17. No payments made to management of EnQuest will constitute a "collateral benefit" as that term is defined in Multilateral Instrument 61-101 -- Protection of Minority Security Holders in Special Transactions.
18. Pursuant to the Transaction, a "trade" (as such term is defined in the Securities Act (Alberta) would occur in Alberta and in all other jurisdictions in which present EnQuest Shareholders reside. All such trades shall be exempt from the requirement to file a prospectus by virtue of the Transaction being an "arrangement that is under a statutory procedure" pursuant to section 2.11 of National Instrument 45-106 Prospectus and Registration Exemptions.
19. On completion of the Transaction, EnQuest intends to apply to the ASC, BCSC, MSC and OSC for a full revocation order and reasonably anticipates having sufficient resources to bring its continuous disclosure record and fees up to date.
20. The Transaction involves a trade of securities and therefore cannot be concluded without obtaining a partial revocation of the Cease Trade Order.
21. Prior to completion of the Transaction, EnQuest will provide to all parties to the Transaction:
(a) a copy of the Cease Trade Order as an attachment to the information circular mailed in connection with the Transaction (the "Circular");
(b) a copy of the Partial Revocation Order, as an attachment to the Circular (if granted prior to the mailing of the Circular), or otherwise to be filed on SEDAR; and
(c) written notice advising that all securities of EnQuest will remain subject to the Cease Trade Order until such time as each of the ASC, the BCSC, the MSC and the OSC issues a full revocation order.

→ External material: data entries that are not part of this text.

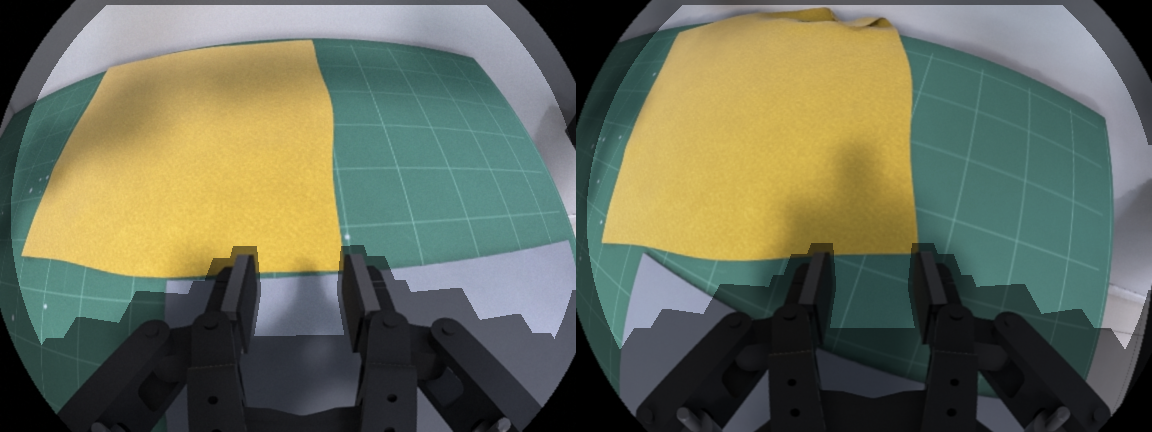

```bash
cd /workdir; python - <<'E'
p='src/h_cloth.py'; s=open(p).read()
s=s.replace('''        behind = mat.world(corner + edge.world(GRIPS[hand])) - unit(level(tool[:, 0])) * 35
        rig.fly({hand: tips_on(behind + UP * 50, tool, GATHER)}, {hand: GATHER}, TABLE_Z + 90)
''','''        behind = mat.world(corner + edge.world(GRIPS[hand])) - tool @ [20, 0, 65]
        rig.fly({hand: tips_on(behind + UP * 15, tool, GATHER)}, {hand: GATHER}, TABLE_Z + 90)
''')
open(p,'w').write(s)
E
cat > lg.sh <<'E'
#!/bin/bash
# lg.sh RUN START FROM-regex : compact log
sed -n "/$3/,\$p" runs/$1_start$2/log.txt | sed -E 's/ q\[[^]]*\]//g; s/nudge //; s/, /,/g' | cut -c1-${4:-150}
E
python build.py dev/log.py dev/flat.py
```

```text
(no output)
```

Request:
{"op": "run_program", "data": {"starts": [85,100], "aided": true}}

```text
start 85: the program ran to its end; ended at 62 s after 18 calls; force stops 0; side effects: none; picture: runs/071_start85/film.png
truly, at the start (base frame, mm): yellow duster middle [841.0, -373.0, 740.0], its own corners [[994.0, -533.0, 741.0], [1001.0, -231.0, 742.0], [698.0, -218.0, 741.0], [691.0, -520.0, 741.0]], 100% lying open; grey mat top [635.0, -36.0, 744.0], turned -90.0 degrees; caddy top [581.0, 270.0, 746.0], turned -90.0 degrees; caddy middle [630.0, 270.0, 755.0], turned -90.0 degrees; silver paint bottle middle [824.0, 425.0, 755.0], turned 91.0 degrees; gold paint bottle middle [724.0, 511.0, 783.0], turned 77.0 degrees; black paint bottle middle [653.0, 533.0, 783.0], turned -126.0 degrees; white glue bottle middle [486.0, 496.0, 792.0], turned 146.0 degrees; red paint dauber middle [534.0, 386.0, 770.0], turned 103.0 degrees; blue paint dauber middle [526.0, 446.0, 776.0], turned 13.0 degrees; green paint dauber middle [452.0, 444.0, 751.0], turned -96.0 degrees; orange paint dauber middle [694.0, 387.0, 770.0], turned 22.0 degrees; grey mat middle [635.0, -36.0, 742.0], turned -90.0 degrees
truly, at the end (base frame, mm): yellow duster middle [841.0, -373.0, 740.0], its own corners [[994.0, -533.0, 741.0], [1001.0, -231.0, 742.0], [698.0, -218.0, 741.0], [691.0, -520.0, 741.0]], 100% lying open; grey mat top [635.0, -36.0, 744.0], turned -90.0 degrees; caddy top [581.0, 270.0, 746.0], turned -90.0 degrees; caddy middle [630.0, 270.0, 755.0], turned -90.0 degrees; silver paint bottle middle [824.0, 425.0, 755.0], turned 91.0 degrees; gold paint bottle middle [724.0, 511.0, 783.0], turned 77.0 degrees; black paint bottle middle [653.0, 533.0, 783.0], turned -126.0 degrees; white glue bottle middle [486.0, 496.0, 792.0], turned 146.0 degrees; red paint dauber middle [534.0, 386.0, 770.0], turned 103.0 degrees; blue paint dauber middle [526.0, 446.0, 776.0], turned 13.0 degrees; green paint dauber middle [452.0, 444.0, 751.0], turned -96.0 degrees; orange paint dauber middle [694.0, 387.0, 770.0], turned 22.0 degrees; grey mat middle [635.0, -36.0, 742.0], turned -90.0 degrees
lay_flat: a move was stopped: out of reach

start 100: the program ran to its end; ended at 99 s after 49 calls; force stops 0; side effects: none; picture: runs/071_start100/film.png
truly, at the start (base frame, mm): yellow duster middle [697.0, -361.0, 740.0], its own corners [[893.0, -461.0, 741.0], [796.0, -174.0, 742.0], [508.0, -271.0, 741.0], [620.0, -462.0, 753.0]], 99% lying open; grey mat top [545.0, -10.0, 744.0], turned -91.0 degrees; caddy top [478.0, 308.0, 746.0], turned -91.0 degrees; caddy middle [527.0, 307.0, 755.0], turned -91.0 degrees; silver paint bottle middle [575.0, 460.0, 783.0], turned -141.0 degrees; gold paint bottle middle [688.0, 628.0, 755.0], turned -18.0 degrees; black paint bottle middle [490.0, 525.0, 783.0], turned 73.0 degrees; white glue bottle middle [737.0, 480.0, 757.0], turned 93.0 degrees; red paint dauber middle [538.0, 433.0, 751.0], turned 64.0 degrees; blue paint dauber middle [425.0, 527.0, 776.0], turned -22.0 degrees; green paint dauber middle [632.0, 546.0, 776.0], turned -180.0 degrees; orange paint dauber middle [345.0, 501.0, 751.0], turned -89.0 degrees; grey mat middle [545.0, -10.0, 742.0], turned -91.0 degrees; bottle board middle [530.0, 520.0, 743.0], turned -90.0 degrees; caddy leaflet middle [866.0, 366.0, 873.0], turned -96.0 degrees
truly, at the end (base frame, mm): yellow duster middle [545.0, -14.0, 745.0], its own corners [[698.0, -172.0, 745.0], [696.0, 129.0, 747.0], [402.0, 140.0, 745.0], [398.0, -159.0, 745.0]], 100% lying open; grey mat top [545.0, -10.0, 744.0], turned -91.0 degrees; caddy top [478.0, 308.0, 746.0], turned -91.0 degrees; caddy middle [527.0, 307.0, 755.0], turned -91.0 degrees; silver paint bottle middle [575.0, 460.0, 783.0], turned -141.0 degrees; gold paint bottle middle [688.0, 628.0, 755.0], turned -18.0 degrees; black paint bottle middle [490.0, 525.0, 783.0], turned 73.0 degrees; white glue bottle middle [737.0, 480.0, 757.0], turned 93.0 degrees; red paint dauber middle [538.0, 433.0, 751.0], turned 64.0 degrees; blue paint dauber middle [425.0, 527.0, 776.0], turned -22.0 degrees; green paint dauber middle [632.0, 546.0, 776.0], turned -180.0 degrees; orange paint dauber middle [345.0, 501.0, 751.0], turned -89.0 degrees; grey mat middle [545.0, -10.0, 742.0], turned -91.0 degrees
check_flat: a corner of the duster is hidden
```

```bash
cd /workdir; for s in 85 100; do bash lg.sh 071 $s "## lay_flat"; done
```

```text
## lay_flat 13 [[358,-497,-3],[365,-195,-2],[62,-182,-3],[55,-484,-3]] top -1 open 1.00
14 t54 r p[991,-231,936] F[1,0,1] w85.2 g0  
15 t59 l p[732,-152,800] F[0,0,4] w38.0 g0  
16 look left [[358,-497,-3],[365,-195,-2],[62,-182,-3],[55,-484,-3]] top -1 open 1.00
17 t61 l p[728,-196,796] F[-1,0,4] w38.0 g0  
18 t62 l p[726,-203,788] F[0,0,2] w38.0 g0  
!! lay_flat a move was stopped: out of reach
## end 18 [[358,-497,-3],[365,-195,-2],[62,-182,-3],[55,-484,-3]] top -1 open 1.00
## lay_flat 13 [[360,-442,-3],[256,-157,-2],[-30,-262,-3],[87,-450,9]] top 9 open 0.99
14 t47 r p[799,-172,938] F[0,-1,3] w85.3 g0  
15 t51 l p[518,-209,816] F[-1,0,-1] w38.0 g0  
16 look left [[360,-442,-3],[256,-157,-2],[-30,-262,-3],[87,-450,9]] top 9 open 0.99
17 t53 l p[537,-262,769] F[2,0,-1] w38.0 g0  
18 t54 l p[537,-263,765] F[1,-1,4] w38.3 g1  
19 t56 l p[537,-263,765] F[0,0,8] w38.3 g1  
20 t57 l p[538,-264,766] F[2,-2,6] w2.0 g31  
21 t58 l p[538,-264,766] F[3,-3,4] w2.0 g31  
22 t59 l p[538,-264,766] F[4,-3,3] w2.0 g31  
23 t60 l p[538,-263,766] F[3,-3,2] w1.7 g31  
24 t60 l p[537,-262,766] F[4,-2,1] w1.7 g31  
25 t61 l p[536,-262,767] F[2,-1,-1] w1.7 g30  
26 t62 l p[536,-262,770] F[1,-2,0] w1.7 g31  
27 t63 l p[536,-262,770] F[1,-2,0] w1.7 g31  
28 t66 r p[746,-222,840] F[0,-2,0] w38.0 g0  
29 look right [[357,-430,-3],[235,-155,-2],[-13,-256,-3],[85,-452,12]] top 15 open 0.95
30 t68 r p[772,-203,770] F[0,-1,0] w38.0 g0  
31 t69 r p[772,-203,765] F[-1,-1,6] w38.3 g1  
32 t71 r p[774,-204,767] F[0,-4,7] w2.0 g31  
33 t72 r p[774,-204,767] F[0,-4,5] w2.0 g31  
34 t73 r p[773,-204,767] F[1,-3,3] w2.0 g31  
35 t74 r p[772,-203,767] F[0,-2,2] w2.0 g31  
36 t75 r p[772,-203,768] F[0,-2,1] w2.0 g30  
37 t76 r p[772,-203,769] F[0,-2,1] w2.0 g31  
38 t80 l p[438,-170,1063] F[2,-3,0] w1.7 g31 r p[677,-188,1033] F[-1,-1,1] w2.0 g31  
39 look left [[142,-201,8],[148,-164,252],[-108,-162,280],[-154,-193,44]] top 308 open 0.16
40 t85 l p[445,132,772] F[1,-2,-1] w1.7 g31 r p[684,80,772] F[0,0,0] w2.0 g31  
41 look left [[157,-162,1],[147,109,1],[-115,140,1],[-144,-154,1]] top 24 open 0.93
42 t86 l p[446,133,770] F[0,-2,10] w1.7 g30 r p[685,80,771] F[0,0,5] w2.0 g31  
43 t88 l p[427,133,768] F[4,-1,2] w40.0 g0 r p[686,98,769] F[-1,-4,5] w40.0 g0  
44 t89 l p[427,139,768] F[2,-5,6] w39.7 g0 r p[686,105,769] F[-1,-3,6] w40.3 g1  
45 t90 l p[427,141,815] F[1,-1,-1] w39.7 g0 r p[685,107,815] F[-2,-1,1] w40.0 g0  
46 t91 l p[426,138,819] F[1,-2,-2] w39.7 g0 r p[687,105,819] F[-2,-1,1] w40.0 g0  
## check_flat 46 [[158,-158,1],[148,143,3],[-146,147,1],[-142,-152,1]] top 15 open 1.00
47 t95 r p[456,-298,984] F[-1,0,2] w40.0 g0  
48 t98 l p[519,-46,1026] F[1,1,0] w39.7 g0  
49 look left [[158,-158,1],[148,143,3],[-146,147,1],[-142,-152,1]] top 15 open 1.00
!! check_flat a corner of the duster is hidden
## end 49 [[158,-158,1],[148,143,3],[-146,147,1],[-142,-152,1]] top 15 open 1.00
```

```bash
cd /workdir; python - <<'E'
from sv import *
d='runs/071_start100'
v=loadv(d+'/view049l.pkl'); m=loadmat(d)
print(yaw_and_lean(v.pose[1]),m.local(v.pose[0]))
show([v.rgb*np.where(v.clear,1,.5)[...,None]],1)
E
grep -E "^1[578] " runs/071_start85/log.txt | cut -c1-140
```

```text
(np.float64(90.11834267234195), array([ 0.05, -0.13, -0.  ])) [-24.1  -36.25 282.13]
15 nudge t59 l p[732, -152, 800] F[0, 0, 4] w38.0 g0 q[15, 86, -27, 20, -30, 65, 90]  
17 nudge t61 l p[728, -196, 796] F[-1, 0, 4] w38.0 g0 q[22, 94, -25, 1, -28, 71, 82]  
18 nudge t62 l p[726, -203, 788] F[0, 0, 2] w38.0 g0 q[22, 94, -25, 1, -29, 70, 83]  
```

22. EnQuest will obtain and provide to the ASC, BCSC, MSC and OSC a signed and dated acknowledgment as part of the Letter of Transmittal mailed to, and executed by, EnQuest Shareholders from all participants in the Transaction stating that the issuance of the Partial Revocation does not guarantee the issuance of a full revocation order in the future.
23. If obtained, EnQuest will provide to the ASC, BCSC, MSC and OSC the final order of the Court approving the Transaction.
AND WHEREAS considering the application and the recommendation of the staff of the Commission;
AND WHEREAS the Commission is satisfied that it would not be prejudicial to the public interest to grant the partial revocation of the Cease Trade Order;
IT IS ORDERED, pursuant to section 144 of the Act, that the Cease Trade Order is partially revoked solely to permit trades in securities of the Applicant in connection with the Transaction, provided that:
(a) Prior to completion of the Transaction, EnQuest will provide to all parties to the Transaction:
(i) a copy of the Cease Trade Order as an attachment to Circular;
(ii) a copy of the Partial Revocation Order, as an attachment to the Circular (if granted prior to the mailing of the Circular), or otherwise to be filed on SEDAR; and
(iii) written notice advising that all securities of EnQuest will remain subject to the Cease Trade Order until such time as each of the ASC, the BCSC, the MSC and the OSC issues a full revocation order;
(b) EnQuest will obtain and provide to the ASC, BCSC, MSC and OSC a signed and dated acknowledgment as part of the Letter of Transmittal mailed to, and executed by, EnQuest Shareholders from all participants in the Transaction stating that the issuance of the Partial Revocation does not guarantee the issuance of a full revocation order in the future; and
(c) If obtained, EnQuest will provide to the ASC, BCSC, MSC and OSC the final order of the Court approving the Transaction.
DATED at Toronto this 10th day of August, 2010.